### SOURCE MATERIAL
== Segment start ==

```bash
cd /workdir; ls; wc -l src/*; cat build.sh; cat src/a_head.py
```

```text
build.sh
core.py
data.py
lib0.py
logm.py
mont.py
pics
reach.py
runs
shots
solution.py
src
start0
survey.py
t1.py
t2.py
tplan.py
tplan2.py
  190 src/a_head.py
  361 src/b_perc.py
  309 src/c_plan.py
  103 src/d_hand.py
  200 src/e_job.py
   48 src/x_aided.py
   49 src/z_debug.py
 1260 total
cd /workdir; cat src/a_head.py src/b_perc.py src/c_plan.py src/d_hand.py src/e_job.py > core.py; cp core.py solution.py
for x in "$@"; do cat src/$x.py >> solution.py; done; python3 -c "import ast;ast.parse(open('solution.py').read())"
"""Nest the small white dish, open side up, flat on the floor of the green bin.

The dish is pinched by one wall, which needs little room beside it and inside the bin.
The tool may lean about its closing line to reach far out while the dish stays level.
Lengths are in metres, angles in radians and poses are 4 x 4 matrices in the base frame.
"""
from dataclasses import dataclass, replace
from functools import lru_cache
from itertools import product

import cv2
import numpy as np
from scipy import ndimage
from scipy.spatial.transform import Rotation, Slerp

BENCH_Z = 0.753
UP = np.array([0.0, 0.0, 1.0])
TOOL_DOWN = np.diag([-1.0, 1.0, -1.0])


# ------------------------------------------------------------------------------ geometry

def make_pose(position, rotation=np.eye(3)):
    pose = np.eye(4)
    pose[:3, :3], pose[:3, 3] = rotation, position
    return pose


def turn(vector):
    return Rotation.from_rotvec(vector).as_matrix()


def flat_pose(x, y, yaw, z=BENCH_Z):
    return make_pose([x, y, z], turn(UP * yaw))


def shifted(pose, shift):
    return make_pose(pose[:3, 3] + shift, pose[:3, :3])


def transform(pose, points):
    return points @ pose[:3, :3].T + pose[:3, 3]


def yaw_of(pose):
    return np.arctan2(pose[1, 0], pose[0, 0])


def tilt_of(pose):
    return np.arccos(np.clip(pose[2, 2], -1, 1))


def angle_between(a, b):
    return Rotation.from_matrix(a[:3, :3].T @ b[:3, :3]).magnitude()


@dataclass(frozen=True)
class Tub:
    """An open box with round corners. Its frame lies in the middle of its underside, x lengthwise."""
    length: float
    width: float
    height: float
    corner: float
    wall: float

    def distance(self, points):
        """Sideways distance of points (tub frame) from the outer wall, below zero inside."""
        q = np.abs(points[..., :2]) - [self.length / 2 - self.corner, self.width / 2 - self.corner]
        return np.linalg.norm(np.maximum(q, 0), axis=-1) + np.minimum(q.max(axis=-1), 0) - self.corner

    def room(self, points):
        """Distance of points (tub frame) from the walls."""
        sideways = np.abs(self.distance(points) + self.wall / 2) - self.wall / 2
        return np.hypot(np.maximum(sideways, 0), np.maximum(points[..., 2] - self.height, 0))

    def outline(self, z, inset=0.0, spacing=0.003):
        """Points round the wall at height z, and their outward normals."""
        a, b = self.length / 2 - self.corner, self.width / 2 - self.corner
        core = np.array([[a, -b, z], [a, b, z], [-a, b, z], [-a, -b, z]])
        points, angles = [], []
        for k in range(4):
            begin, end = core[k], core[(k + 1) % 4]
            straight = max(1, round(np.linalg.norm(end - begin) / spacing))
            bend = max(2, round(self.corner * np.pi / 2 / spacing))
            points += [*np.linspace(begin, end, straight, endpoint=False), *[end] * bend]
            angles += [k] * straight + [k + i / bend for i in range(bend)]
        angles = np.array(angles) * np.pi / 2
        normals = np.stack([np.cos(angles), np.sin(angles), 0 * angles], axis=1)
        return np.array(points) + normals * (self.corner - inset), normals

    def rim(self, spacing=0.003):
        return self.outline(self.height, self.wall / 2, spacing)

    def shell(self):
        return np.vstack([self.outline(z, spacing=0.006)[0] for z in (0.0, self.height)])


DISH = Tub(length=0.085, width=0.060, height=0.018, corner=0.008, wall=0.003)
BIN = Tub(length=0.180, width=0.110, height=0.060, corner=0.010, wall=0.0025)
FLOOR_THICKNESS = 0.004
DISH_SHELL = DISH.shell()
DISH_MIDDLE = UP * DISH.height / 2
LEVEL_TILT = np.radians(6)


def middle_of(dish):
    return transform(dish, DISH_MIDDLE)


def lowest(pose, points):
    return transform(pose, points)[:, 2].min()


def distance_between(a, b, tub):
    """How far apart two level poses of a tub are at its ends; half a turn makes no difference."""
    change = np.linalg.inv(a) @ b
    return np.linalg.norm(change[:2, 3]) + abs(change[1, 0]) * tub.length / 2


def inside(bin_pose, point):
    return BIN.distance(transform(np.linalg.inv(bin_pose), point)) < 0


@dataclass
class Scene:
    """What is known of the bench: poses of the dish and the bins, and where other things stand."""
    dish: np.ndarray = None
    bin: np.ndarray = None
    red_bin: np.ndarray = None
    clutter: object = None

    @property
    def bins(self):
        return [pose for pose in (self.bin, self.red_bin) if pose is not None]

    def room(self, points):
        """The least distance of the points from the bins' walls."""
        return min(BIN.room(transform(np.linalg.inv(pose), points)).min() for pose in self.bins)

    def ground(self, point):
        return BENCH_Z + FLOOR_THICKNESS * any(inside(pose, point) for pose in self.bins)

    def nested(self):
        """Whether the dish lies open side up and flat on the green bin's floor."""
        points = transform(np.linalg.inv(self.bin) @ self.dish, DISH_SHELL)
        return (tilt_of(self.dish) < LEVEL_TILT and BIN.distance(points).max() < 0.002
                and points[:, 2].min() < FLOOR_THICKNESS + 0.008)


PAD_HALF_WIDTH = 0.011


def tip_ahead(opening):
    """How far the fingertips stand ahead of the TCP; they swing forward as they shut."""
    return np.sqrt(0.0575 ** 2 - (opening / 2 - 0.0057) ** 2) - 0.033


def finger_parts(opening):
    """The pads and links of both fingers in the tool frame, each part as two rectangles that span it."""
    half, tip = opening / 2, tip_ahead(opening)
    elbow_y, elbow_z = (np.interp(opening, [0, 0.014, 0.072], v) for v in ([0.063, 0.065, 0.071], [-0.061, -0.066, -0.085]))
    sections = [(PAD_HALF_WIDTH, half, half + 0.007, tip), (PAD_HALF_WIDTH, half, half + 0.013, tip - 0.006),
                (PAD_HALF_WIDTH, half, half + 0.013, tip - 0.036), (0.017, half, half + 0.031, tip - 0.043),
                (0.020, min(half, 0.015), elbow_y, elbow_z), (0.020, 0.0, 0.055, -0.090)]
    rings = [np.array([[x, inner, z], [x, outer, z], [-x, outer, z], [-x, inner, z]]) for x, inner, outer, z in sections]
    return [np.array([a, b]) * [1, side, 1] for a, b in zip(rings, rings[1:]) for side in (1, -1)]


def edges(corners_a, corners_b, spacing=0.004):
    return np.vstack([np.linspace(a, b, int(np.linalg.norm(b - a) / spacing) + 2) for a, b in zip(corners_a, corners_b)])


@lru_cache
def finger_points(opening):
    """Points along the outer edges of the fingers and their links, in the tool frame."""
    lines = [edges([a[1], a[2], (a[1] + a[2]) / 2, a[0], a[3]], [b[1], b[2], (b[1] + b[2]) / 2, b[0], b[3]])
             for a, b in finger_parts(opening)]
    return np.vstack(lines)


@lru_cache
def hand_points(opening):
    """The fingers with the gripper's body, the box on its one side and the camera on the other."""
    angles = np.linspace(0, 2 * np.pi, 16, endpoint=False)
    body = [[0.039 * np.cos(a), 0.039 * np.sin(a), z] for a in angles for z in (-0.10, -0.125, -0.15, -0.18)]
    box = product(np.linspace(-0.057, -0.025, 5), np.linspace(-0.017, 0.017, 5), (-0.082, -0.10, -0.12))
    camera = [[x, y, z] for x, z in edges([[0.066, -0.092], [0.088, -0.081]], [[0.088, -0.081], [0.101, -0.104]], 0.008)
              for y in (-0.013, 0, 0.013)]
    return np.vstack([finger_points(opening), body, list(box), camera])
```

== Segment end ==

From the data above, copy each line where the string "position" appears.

def make_pose(position, rotation=np.eye(3)):
    pose[:3, :3], pose[:3, 3] = rotation, position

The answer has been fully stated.